Thursday, November 25, 2010

happy thanksgiving!

kind of late, but still.  when i went to bed last night, we had quite the guest list.  woke up this morning to snow still falling and a few inches on the ground, and a short time later our list was considerably smaller.  i admit i was bummed out that my mom, sister and aunt weren't coming over, but we had an awesome day anyway.  D's parents came over, the kids were both in happy moods, we made way too much food, and then took naps in the living room after eating our way through it.  it was nice.  i was sad mom was stuck at home, but she was happy to be cozy with her dog and knitting, and not trying to navigate icy roads and ridiculous washington drivers.  she might still come up this weekend to eat leftovers with us! 

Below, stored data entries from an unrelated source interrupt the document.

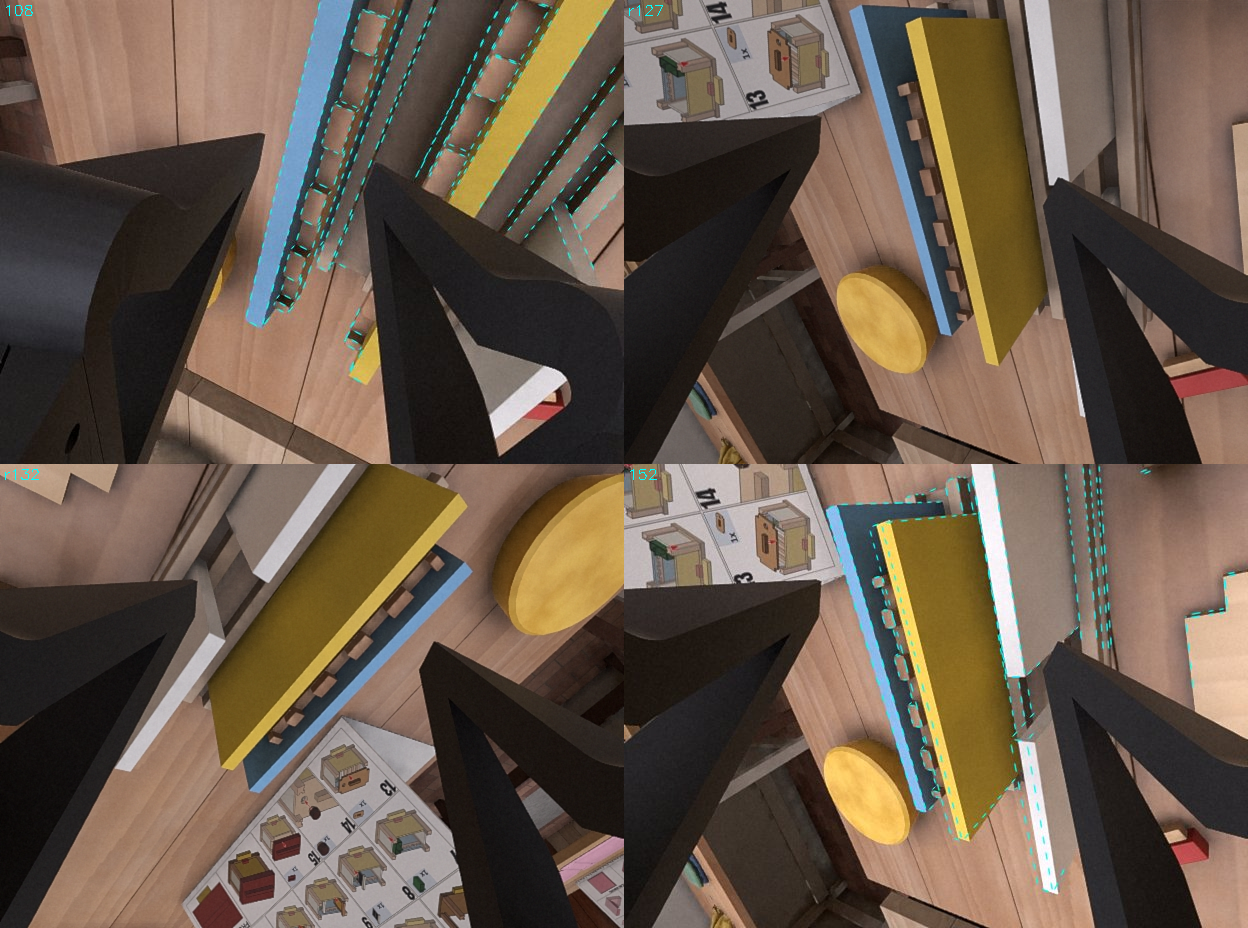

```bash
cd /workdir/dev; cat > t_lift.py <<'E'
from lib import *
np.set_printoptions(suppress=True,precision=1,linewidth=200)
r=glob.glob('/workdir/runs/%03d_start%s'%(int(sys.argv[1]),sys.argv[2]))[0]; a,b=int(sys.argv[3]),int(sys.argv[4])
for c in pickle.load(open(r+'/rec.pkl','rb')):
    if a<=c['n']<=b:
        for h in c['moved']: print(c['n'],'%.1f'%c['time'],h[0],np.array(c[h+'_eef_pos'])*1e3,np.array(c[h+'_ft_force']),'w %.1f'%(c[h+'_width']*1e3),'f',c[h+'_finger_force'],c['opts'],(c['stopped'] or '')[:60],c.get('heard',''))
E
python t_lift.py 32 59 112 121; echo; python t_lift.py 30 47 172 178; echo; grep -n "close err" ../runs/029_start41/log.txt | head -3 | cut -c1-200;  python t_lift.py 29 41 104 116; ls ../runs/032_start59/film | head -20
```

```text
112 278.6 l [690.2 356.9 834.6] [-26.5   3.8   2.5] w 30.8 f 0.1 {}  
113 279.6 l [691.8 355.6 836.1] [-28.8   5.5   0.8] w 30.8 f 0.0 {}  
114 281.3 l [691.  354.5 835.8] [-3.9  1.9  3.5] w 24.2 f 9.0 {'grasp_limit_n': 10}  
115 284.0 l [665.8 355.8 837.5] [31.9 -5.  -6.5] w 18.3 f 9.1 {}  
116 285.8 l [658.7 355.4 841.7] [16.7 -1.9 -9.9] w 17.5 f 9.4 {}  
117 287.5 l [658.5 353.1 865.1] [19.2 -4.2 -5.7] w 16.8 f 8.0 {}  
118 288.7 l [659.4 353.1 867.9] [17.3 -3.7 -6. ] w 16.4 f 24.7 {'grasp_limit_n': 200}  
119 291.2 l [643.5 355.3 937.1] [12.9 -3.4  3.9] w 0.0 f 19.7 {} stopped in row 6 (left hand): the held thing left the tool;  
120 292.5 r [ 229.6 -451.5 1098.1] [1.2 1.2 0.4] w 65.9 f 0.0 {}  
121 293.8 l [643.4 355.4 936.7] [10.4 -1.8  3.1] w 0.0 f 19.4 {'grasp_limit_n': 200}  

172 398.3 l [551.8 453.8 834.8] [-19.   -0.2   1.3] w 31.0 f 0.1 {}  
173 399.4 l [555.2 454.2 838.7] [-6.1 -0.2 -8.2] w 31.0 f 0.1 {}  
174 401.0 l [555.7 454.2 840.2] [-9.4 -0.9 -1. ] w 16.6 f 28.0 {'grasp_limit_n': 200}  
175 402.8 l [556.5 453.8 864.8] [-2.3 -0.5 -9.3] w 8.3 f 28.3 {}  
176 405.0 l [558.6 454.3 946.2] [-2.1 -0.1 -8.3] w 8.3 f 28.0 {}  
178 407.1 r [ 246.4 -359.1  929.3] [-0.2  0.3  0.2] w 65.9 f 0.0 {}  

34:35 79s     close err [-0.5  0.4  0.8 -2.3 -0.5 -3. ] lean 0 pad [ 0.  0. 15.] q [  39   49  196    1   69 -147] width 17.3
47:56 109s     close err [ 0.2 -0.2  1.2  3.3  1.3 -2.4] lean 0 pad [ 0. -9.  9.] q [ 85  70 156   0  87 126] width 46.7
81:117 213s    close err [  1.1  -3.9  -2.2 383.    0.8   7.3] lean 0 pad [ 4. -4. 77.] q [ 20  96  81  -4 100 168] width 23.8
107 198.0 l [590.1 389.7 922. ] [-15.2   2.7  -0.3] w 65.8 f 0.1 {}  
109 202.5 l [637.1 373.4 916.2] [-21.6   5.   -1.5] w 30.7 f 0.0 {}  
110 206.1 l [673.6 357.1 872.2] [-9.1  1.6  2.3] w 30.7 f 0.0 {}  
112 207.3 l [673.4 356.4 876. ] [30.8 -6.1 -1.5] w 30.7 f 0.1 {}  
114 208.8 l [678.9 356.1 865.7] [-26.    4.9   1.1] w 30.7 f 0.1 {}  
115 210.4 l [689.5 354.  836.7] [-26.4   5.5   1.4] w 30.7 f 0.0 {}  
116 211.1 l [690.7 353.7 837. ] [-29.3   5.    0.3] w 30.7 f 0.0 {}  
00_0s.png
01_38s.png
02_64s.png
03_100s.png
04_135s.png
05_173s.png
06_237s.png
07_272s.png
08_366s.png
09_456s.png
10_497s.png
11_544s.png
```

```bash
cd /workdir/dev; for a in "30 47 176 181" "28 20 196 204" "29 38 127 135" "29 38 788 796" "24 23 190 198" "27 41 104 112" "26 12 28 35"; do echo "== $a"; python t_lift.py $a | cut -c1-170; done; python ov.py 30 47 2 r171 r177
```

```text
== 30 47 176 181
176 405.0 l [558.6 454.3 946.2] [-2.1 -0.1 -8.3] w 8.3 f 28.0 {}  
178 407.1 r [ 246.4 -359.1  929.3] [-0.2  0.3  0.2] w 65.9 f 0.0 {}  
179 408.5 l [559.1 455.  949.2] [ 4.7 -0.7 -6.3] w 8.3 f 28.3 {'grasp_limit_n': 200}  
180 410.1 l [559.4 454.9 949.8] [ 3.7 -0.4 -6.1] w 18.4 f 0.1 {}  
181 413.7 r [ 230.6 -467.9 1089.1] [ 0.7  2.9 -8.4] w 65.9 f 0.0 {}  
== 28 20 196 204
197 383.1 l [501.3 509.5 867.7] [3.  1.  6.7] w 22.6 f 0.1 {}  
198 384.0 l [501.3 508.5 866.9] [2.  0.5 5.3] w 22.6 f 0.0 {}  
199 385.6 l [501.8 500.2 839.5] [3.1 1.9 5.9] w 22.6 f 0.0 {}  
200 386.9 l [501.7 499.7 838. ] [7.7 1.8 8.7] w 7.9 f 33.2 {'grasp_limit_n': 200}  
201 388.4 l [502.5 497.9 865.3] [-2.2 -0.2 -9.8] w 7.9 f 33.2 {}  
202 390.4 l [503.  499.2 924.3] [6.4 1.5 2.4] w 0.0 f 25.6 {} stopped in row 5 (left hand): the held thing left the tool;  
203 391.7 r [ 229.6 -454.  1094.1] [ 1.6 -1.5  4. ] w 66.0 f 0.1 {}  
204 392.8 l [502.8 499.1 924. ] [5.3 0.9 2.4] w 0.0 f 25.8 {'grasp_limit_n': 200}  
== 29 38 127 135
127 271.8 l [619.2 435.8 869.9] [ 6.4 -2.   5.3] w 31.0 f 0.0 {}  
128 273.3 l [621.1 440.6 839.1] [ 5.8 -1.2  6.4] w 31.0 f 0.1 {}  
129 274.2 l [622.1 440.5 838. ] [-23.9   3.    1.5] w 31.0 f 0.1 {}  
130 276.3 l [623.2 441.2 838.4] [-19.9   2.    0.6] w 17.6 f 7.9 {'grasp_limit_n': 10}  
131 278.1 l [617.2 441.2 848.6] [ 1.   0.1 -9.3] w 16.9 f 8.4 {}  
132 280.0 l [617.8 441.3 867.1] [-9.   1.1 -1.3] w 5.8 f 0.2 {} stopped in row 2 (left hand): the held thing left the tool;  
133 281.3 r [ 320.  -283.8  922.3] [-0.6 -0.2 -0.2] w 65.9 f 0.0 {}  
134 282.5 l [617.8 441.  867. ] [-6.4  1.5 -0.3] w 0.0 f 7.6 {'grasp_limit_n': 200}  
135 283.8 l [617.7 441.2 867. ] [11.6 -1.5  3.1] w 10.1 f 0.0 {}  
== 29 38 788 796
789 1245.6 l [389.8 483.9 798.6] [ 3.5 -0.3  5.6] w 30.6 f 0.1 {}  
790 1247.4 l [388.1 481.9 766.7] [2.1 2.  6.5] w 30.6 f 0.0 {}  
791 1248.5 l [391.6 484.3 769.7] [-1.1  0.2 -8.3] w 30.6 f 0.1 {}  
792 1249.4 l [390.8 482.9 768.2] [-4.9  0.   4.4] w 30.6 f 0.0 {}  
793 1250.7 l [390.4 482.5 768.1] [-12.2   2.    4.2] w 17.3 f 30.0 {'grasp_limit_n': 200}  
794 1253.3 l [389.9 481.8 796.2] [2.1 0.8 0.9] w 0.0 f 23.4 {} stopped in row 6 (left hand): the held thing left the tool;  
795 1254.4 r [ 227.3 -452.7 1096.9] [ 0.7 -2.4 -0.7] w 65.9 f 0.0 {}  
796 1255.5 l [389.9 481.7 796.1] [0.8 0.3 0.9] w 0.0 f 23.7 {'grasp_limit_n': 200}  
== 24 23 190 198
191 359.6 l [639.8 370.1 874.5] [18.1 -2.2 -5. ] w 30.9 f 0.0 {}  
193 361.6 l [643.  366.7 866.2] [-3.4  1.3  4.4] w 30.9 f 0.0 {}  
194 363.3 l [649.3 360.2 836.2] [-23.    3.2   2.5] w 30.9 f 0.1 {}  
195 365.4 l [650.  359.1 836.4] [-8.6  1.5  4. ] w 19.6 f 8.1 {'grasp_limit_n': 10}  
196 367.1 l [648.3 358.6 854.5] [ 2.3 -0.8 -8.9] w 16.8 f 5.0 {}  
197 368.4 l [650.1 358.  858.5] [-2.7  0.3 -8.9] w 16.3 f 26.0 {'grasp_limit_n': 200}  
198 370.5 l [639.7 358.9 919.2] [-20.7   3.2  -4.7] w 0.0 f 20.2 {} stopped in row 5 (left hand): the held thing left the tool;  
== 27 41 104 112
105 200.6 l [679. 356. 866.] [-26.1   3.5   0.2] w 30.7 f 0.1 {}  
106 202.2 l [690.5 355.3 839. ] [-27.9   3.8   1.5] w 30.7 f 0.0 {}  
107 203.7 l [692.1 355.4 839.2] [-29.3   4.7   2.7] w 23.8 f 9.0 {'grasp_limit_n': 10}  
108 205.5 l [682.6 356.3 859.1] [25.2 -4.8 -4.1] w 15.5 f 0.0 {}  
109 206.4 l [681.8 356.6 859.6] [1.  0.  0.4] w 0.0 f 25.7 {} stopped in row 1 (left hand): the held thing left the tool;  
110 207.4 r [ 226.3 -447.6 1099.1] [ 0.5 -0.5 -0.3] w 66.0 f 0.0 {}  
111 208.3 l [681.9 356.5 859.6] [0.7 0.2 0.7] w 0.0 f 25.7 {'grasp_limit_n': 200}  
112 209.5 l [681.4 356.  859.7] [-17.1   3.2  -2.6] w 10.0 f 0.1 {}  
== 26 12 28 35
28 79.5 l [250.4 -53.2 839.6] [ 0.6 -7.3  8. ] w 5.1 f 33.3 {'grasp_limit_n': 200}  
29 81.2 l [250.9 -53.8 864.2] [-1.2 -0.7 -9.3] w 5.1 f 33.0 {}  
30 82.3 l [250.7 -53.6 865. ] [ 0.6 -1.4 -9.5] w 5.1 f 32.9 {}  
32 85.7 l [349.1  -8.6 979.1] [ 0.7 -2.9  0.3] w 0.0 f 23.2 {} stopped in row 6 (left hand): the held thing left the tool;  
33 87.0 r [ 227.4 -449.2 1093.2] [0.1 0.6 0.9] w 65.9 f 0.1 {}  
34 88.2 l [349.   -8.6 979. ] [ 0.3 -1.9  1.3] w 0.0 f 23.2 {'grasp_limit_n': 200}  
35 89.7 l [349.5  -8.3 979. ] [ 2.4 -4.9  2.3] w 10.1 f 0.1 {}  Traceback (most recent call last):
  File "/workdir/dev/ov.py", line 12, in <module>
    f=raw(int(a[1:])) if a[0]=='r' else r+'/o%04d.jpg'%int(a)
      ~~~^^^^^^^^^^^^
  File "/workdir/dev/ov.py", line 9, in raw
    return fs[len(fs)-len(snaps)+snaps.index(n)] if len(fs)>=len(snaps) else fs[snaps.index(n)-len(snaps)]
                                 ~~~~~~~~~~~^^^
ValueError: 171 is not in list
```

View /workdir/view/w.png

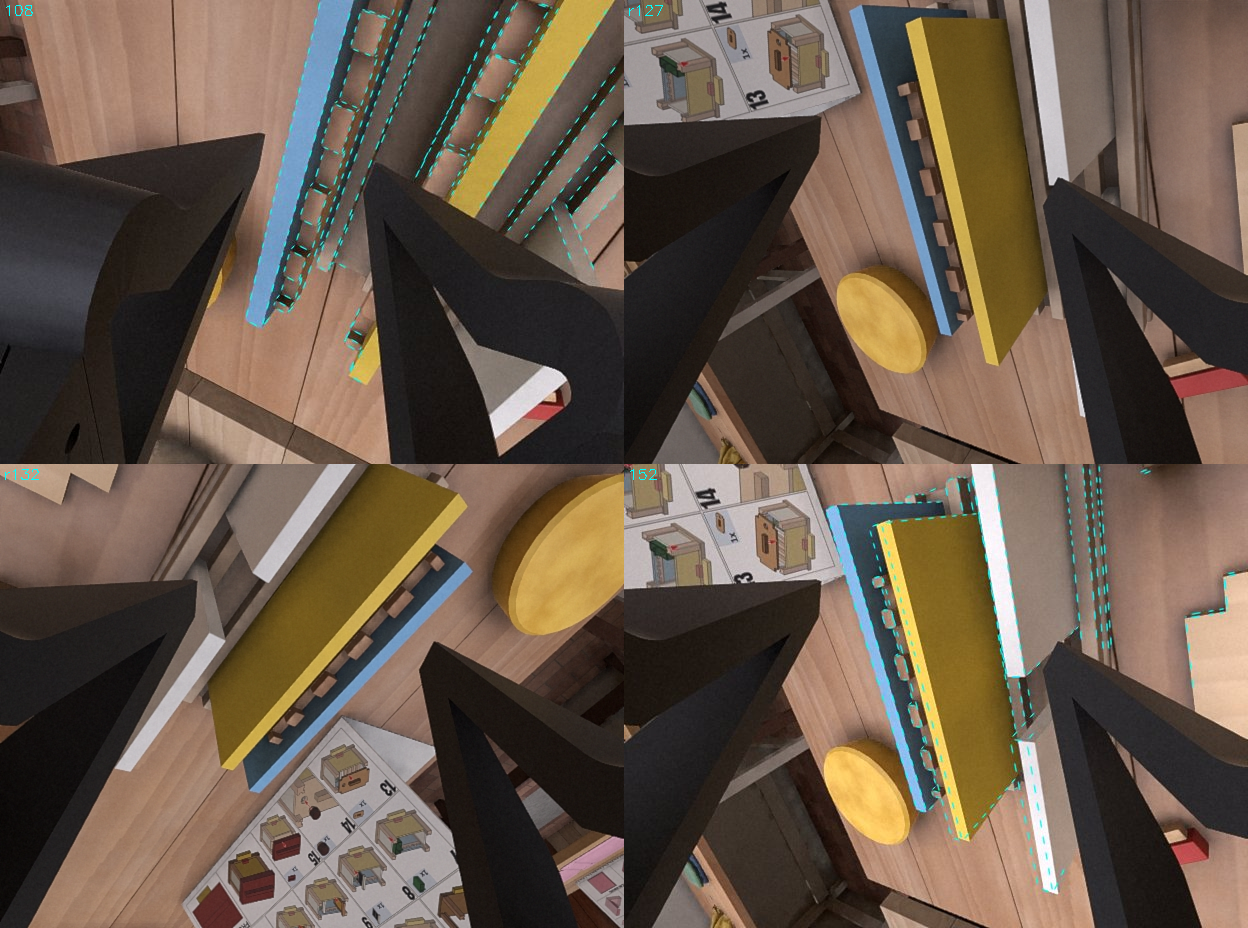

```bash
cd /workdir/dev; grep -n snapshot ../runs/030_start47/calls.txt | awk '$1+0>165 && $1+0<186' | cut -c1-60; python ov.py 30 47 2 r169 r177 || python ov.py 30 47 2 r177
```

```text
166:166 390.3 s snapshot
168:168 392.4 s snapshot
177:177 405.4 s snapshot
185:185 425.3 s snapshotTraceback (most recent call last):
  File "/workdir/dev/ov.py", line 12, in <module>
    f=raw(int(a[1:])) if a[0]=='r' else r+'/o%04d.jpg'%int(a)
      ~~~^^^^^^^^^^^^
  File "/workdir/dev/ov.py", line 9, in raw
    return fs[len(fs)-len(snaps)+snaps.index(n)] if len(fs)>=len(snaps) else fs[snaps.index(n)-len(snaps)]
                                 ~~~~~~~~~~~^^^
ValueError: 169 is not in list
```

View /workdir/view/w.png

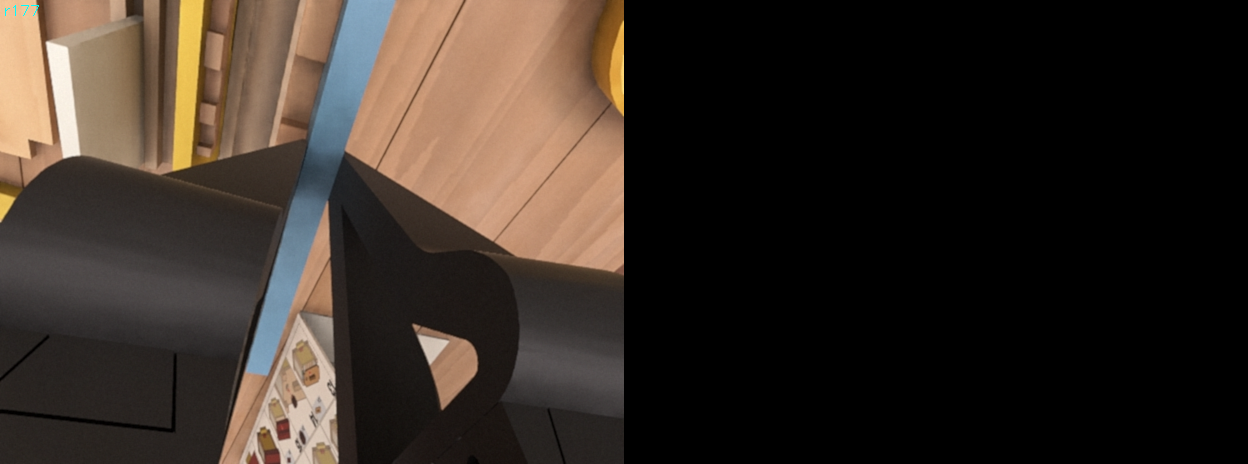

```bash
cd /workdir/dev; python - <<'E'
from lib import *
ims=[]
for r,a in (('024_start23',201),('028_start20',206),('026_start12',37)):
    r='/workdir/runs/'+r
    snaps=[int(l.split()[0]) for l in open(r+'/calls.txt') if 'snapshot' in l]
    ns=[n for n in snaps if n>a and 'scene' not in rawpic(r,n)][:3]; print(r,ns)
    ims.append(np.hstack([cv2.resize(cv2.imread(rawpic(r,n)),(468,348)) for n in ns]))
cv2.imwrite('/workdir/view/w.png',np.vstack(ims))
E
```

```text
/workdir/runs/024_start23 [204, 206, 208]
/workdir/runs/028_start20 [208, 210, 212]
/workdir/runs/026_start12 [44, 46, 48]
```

we just nibbled a bit on leftovers as we cleaned up, watched some ridiculous tv (ancient astronauts, anyone?!) and now the boys are in the living room watching something called "prank" and cracking up.  i hope you all had a great day.  i know once i stopped being disappointed about everyone getting snowed in, i ended up really enjoying the snow and getting ready with my little family.  it was a small, intimate thanksgiving dinner, which was different for us.  we still have one more thanksgiving celebrations to attend this weekend, and maybe an impromptu party or two this weekend, and enough food to eat leftovers for weeks.  i have a long weekend ahead of me (i don't go back to work until next tuesday!) so i plan on getting my lounge on and doing some serious knitting and cleaning.  or just knitting.  we'll see! 

Monday, November 22, 2010

options

i had two options for today: go to the dentist to have some old fillings pulled and re-filled (which feels the same as just getting a damn cavity filled), or go to the girlchild's parent-teacher conference.  normally i'd do anything to get out of going to the dentist, including crying, faking my death, barfing, etc,  but today that actually sounded like the better option.  so now i have a face full of numb, and D had to deal with the teachers all by his lonesome.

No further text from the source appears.